DETAILED DESCRIPTION
[0017] Before the present invention is disclosed and described, it
is to be understood that this invention is not limited to the
particular structures, process steps, or materials disclosed
herein, but is extended to equivalents thereof as would be
recognized by those ordinarily skilled in the relevant arts. It
should also be understood that terminology employed herein is used
for the purpose of describing particular examples only and is not
intended to be limiting. The same reference numerals in different
drawings represent the same element. Numbers provided in flow
charts and processes are provided for clarity in illustrating steps
and operations and do not necessarily indicate a particular order
or sequence.
EXAMPLE EMBODIMENTS
[0018] An initial overview of technology embodiments is provided
below and then specific technology embodiments are described in
further detail later.

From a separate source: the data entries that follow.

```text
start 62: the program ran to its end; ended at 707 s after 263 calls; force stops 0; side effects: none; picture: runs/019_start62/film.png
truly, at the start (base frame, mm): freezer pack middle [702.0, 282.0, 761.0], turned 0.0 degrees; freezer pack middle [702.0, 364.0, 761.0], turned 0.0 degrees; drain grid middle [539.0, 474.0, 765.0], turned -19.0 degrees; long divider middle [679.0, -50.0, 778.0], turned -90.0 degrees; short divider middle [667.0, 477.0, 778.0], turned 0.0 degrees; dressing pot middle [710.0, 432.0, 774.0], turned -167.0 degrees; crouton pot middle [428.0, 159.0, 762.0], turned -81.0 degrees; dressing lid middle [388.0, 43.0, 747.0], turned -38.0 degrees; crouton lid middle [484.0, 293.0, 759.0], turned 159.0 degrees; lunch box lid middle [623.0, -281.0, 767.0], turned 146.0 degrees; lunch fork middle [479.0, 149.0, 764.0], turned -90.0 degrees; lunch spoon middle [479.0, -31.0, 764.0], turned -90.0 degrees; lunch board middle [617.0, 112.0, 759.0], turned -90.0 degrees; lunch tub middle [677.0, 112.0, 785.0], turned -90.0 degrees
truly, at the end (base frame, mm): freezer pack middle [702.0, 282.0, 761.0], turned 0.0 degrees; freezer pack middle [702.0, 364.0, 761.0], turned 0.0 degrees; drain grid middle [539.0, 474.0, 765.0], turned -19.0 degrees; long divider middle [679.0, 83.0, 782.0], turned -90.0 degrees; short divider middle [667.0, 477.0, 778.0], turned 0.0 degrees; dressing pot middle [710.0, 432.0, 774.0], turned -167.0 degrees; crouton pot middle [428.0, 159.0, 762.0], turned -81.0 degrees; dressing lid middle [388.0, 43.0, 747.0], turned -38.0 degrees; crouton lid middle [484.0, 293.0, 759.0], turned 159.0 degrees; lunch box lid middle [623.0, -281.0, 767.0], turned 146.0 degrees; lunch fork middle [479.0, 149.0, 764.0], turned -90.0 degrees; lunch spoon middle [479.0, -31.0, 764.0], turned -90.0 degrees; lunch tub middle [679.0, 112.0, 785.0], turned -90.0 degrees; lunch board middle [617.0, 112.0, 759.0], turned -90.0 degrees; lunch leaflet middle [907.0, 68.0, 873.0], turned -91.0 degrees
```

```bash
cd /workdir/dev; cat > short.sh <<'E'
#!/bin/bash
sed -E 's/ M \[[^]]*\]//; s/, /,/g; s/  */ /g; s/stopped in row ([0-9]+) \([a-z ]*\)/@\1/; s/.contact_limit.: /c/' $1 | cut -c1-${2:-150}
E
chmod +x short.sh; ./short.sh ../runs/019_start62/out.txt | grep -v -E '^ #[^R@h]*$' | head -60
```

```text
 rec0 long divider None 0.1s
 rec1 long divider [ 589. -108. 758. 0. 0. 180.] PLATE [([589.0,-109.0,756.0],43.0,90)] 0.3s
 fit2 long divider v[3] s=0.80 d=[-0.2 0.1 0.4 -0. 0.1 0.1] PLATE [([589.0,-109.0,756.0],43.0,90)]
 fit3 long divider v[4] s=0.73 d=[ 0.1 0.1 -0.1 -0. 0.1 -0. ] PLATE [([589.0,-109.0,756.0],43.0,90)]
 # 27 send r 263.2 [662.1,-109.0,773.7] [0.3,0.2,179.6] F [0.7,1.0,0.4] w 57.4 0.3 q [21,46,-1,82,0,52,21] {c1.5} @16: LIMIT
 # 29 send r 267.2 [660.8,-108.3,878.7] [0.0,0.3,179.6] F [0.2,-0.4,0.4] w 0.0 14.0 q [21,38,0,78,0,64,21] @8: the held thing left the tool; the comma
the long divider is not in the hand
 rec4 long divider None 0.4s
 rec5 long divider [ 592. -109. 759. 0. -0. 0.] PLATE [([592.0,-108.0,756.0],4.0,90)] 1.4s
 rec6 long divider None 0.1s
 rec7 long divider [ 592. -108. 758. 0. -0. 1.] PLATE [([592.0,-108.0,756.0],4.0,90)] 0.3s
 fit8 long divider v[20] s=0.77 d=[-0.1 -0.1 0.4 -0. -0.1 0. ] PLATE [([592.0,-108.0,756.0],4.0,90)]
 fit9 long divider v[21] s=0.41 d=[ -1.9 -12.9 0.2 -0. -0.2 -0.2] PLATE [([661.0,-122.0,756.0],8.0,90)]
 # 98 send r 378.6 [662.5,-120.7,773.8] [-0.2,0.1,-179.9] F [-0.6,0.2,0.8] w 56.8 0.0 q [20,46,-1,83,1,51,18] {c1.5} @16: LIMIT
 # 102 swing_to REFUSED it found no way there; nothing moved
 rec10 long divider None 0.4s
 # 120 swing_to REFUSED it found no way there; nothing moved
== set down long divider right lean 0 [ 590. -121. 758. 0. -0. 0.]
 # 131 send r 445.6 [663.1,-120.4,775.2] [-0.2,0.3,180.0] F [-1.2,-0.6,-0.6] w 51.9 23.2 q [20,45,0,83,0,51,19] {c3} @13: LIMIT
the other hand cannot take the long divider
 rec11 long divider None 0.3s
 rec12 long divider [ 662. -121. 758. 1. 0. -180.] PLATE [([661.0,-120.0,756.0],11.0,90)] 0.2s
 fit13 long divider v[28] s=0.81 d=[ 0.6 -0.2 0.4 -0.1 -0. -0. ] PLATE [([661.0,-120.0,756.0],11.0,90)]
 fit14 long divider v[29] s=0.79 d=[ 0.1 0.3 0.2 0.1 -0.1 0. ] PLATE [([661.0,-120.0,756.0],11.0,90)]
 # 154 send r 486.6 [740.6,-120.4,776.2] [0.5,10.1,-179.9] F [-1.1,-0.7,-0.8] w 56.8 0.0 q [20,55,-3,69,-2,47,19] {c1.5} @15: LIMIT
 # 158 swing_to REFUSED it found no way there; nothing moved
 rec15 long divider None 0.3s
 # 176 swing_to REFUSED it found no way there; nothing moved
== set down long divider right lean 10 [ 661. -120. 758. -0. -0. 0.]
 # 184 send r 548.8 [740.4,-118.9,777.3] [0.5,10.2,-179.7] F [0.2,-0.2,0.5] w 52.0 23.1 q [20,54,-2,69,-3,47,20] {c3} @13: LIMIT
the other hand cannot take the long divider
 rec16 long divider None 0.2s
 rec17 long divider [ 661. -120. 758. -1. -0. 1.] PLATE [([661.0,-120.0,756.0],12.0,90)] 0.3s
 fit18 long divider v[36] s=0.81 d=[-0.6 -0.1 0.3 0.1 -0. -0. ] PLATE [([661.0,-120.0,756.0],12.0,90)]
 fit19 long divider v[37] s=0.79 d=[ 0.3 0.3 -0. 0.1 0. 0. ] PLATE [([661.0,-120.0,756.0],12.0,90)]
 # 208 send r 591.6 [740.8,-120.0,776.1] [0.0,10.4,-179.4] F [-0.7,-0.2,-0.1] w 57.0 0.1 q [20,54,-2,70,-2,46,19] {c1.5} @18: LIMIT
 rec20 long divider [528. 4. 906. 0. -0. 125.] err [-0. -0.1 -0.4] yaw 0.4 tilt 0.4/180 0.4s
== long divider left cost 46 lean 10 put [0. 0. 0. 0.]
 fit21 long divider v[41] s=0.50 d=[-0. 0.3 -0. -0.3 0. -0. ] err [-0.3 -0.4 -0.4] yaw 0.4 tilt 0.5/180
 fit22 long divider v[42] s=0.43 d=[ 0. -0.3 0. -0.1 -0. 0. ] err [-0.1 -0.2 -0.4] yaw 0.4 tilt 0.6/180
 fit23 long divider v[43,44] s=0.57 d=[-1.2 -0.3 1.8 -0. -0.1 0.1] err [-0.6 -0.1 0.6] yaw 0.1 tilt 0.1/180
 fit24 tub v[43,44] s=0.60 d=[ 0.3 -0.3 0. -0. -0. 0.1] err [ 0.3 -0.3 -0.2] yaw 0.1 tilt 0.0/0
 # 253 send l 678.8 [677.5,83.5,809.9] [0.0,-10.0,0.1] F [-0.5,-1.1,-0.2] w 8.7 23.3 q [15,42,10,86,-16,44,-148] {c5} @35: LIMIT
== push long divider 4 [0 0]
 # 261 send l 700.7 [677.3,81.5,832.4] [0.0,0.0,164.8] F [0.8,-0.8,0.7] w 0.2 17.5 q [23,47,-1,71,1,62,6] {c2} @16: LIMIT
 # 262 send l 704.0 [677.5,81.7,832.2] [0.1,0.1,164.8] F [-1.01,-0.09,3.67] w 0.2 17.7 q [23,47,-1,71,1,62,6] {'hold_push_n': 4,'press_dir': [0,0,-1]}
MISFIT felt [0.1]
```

This initial summary is intended to aid
readers in understanding the technology more quickly but is not
intended to identify key features or essential features of the
technology nor is it intended to limit the scope of the claimed
subject matter.
[0019] A technology is described for configuring multiple
measurement gap patterns for a user equipment (UE). The multiple
measurement gap patterns can be generated by an evolved node B
(eNB) and then the UE can be configured with the multiple
measurement gap patterns. In one example, the multiple measurement
gap patterns can be scheduled in one or more than one receive (Rx)
chain at the UE. The UE can be configured to support carrier
aggregation (CA). Therefore, the UE can support the simultaneous
reception of two or more carriers in either a contiguous intra-band
CA configuration or in an inter-band CA configuration. In other
words, the UE can receive data at different RF frequencies. In
addition, the UE can support non-contiguous (NC) carriers within
bands. In the technology described herein, the UE can implement
multiple measurement gap patterns for multiple Rx chains (or RF
chains) because the UE supports carrier aggregation.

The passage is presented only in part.